For thermoelastic materials, the internal energy is a function only of the deformation gradient and the temperature, i.e., $e=e({\boldsymbol {F}},T)$ . Show that, for thermoelastic materials, the Clausius-Duhem inequality

\rho ~({\dot {e}}-T~{\dot {\eta }})-{\boldsymbol {\sigma }}:{\boldsymbol {\nabla }}\mathbf {v} \leq -{\cfrac {\mathbf {q} \cdot {\boldsymbol {\nabla }}T}{T}}

can be expressed as

\rho ~\left({\frac {\partial e}{\partial \eta }}-T\right)~{\dot {\eta }}+\left(\rho ~{\frac {\partial e}{\partial {\boldsymbol {F}}}}-{\boldsymbol {\sigma }}\cdot {\boldsymbol {F}}^{-T}\right):{\dot {\boldsymbol {F}}}\leq -{\cfrac {\mathbf {q} \cdot {\boldsymbol {\nabla }}T}{T}}~.

Proof:

Since $e=e({\boldsymbol {F}},T)$ , we have

{\dot {e}}={\frac {\partial e}{\partial {\boldsymbol {F}}}}:{\dot {\boldsymbol {F}}}+{\frac {\partial e}{\partial \eta }}~{\dot {\eta }}~.

Therefore,

\rho ~\left({\frac {\partial e}{\partial {\boldsymbol {F}}}}:{\dot {\boldsymbol {F}}}+{\frac {\partial e}{\partial \eta }}~{\dot {\eta }}-T~{\dot {\eta }}\right)-{\boldsymbol {\sigma }}:{\boldsymbol {\nabla }}\mathbf {v} \leq -{\cfrac {\mathbf {q} \cdot {\boldsymbol {\nabla }}T}{T}}\qquad {\text{or}}\qquad \rho \left({\frac {\partial e}{\partial \eta }}-T\right)~{\dot {\eta }}+\rho ~{\frac {\partial e}{\partial {\boldsymbol {F}}}}:{\dot {\boldsymbol {F}}}-{\boldsymbol {\sigma }}:{\boldsymbol {\nabla }}\mathbf {v} \leq -{\cfrac {\mathbf {q} \cdot {\boldsymbol {\nabla }}T}{T}}~.

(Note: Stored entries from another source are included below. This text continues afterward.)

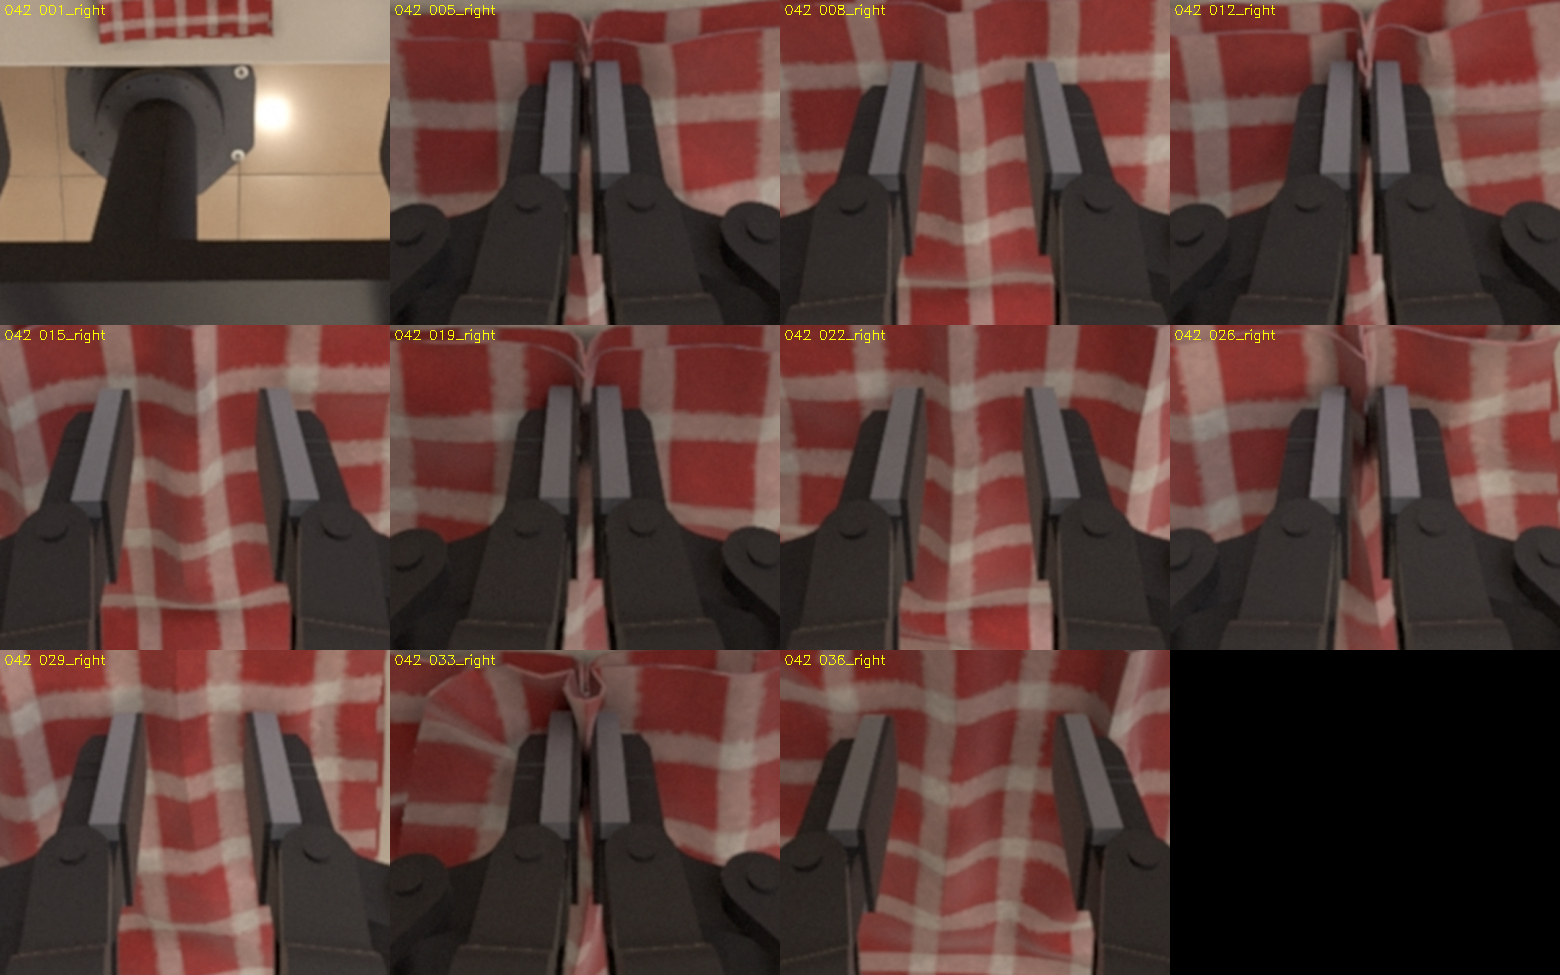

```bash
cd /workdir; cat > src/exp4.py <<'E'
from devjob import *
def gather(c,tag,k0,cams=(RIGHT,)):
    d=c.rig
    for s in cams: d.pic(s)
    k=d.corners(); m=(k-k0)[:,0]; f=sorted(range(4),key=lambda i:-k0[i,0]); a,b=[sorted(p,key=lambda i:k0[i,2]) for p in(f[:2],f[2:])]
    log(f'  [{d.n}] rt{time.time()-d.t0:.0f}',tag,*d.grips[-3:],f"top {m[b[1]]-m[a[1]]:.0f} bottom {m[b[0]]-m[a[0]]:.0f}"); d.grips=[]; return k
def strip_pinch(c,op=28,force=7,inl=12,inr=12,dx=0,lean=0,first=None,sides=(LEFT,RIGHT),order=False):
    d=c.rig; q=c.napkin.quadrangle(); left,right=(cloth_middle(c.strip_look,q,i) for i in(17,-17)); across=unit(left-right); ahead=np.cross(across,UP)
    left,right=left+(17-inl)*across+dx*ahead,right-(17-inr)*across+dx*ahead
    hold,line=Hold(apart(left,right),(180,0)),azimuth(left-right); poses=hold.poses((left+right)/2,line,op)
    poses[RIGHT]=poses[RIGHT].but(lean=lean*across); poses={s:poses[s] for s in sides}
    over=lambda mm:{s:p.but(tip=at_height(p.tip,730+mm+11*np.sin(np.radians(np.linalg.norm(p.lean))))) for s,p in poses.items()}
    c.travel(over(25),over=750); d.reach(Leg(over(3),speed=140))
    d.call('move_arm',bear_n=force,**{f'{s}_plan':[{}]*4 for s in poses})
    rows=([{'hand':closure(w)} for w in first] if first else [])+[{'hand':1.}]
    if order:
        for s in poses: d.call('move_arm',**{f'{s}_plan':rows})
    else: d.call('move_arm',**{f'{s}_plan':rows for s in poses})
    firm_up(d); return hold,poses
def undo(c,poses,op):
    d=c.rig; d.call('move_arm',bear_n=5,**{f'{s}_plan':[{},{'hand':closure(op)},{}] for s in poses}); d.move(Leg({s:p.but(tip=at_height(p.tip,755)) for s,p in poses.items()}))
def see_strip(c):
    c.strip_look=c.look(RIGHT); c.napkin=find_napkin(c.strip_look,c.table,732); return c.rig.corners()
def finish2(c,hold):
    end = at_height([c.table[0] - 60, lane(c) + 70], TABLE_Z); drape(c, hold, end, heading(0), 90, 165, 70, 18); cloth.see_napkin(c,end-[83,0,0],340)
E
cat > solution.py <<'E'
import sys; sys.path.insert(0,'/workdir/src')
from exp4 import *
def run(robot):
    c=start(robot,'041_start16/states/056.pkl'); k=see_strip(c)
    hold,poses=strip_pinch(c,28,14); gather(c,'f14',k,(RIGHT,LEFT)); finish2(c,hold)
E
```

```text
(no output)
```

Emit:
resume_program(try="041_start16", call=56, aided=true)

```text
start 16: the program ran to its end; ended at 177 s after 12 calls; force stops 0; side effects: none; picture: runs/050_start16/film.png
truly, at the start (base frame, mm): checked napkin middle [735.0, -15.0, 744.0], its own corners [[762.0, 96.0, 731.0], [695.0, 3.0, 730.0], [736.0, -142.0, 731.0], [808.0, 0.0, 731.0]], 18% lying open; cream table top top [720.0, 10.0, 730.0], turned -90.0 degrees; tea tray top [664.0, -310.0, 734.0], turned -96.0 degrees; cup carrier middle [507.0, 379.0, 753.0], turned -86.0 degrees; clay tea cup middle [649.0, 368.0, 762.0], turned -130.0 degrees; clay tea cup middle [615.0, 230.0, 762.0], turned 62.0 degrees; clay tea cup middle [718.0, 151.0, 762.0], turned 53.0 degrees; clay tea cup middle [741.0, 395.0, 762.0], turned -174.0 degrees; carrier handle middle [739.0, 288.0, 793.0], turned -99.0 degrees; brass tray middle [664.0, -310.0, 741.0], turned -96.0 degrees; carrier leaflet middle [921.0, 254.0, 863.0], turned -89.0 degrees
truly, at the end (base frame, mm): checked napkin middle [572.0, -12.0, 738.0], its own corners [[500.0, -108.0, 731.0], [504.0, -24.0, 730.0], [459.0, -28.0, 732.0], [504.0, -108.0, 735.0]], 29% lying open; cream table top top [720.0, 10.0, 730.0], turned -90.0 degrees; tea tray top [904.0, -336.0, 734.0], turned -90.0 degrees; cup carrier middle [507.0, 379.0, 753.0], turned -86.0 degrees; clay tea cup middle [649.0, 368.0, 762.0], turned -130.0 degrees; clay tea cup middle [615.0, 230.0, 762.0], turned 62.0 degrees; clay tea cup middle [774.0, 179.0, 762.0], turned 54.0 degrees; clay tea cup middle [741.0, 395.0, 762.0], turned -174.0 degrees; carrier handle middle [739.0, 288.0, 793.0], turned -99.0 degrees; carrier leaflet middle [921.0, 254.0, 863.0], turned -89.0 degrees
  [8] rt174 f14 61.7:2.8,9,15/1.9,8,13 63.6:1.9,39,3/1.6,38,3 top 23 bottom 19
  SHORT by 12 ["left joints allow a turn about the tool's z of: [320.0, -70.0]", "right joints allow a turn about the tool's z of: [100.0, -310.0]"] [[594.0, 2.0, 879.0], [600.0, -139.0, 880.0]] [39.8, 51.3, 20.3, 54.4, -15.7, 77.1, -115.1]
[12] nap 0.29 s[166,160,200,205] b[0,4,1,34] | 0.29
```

Now, ${\boldsymbol {\nabla }}\mathbf {v} ={\boldsymbol {l}}={\dot {\boldsymbol {F}}}\cdot {\boldsymbol {F}}^{-1}$ . Therefore, using the identity ${\boldsymbol {A}}:({\boldsymbol {B}}\cdot {\boldsymbol {C}})=({\boldsymbol {A}}\cdot {\boldsymbol {C}}^{T}):{\boldsymbol {B}}$ , we have

{\boldsymbol {\sigma }}:{\boldsymbol {\nabla }}\mathbf {v} ={\boldsymbol {\sigma }}:({\dot {\boldsymbol {F}}}\cdot {\boldsymbol {F}}^{-1})=({\boldsymbol {\sigma }}\cdot {\boldsymbol {F}}^{-T}):{\dot {\boldsymbol {F}}}~.

Hence,

\rho \left({\frac {\partial e}{\partial \eta }}-T\right)~{\dot {\eta }}+\rho ~{\frac {\partial e}{\partial {\boldsymbol {F}}}}:{\dot {\boldsymbol {F}}}-({\boldsymbol {\sigma }}\cdot {\boldsymbol {F}}^{-T}):{\dot {\boldsymbol {F}}}\leq -{\cfrac {\mathbf {q} \cdot {\boldsymbol {\nabla }}T}{T}}

or,

\rho ~\left({\frac {\partial e}{\partial \eta }}-T\right)~{\dot {\eta }}+\left(\rho ~{\frac {\partial e}{\partial {\boldsymbol {F}}}}-{\boldsymbol {\sigma }}\cdot {\boldsymbol {F}}^{-T}\right):{\dot {\boldsymbol {F}}}\leq -{\cfrac {\mathbf {q} \cdot {\boldsymbol {\nabla }}T}{T}}~.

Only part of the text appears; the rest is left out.